Currently, the clean energy industry, including renewable energy, energy efficiency, clean fuels, and clean vehicles, has a 9% unionization rate, according to an October report from Environmental Entrepreneurs, the American Council on Renewable Energy, the Clean Energy Leadership Institute, and BW Research Partners.

Those groups said that the rate was slightly higher than the economy’s overall unionization rate of 6%. The utility industry, meanwhile, has a relatively high unionization rate of 20%, according to the latest data from the Bureau of Labor Statistics.

“We don’t have a nonunion renewables sector. We have a nonunion economy because the labor movement has been basically destroyed over the course of the last several decades,” Anderson said.

“You don’t really move the needle on organizing the renewable industry until you move the needle on organizing the American economy,” he added.

The key question Biden’s team should be asking when it comes to fossil fuel workers, according to Anderson, is: “How do you get that person in a situation where they are empowered?”

In other words, policies put forth by the Biden team should give fossil fuel workers options and an economic cushion rather than simply jamming them into a new gig they might not be suited for or leaving them empty-handed.

Biden, as part of his sweeping climate change executive order on Jan. 27, created a new interagency working group focused on “coal and power plant communities and economic revitalization.” That working group, co-led by Biden’s national climate adviser Gina McCarthy and top economic policy adviser Brian Deese, is slated to issue a report with policy recommendations within 60 days.

“We’re never going to forget the men and women who dug the coal and built the nation,” Biden said in remarks before signing the order. “We’re going to do right by them and make sure they have opportunities to keep building the nation and their own communities and getting paid well for it.”

Anderson said his union and others in labor will be watching the working group closely. The executive order directs the working group to consult with labor unions, environmental justice groups, and state, local, and tribal officials.

Thus, the group’s first test is what opportunities it provides labor unions to offer a perspective and what level of involvement unions have in developing the 60-day report, Anderson said.

The working group’s second test will be how well it connects any resources it is promising, such as funding or job training, directly to the regions and workforces affected by plant closures, he added.

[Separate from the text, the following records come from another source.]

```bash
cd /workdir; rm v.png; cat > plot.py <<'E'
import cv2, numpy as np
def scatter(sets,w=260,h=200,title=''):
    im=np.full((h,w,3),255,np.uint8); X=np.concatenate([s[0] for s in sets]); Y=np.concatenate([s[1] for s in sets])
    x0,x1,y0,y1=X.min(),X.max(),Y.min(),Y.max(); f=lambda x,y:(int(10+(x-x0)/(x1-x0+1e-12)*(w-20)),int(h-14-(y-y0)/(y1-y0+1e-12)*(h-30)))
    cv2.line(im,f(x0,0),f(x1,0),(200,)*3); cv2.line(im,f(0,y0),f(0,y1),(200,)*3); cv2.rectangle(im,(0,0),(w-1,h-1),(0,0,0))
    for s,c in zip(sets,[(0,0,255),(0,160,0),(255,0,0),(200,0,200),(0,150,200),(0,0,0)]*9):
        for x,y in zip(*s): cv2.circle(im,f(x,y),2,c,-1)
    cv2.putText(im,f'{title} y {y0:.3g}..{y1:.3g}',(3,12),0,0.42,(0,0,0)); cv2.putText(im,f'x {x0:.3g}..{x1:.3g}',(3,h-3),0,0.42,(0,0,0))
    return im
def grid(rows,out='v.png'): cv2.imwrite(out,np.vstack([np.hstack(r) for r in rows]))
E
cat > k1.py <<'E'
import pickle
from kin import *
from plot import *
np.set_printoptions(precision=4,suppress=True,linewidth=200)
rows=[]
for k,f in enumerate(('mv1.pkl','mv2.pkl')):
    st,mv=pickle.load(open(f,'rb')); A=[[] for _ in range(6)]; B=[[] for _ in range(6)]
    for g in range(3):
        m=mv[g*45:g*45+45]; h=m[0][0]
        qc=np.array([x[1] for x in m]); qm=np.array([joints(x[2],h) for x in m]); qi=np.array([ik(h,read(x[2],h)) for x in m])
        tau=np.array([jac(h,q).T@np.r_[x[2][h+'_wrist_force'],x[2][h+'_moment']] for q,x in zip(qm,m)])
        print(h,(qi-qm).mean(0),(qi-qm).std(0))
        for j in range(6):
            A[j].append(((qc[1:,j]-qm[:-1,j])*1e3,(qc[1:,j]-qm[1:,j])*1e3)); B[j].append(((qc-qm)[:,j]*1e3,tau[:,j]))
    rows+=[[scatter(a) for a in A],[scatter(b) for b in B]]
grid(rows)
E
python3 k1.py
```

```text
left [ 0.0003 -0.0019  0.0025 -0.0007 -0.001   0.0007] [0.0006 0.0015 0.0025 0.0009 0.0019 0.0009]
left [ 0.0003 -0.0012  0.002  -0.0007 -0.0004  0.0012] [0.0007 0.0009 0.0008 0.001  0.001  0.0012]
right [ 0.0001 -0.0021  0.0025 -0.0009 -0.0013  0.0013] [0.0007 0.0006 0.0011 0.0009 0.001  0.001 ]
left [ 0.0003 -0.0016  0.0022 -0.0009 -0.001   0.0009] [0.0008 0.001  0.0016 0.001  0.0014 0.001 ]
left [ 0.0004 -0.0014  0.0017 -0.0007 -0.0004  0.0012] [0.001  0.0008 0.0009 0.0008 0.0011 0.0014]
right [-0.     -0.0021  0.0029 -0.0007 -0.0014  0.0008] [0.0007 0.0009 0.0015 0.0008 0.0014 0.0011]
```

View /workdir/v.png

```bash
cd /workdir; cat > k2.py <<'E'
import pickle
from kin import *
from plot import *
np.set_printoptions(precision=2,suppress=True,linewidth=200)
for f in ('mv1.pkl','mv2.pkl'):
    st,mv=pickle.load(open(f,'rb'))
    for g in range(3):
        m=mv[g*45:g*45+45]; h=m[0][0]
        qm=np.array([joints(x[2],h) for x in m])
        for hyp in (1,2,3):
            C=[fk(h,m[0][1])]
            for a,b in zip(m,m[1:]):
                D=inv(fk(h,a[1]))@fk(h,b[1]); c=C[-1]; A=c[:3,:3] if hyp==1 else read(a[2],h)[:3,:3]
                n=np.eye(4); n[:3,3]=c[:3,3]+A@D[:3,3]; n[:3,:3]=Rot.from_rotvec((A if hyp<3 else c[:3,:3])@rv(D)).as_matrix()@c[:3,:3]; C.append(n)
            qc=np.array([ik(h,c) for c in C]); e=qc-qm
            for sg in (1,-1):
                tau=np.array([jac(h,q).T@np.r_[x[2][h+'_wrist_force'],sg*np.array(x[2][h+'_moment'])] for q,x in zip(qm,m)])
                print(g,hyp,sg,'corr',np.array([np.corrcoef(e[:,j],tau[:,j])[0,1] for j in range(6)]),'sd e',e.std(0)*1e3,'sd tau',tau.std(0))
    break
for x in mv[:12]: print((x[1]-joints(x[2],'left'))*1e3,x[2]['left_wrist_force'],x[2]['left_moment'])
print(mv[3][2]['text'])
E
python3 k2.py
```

The Biden administration can only do so much with existing funding and resources, however. Anderson said even programs at the Appalachian Regional Commission, which is geared toward economic development, aren’t “targeted directly at coping energy transition, particularly down at the worker level.”

Ultimately, Congress will have to create and fund new programs to support fossil fuel workers and regions directly, as Anderson said other countries such as Germany and Canada have successfully done.

Anderson added that the utility union, along with other labor and environmental partners, have been working on detailed policy recommendations for Biden’s team and Congress that they plan to release in the coming weeks.

Despite Biden’s commitments, however, some of his staff, particularly special climate envoy John Kerry, have come under scrutiny for comments they’ve made suggesting fossil fuel workers can easily transition to green jobs.

“The same people can do those jobs, but the choice of doing the solar power one now is a better choice,” Kerry said during a White House briefing in January. “What President Biden wants to do is make sure those folks have better choices, that they have alternatives.”

Anderson, though, said he doesn’t fault Kerry or other Biden staff for their comments, saying that it is in the early days and that they’re “forced to talk in broad terms.”

“I don’t infer ill intent there,” he said, adding that it is too early to pass judgment on the Biden team’s approach. “They are taking on an enormously difficult problem, and it will require an enormous amount of work by a lot of people to really get down into the details and sort it all out.”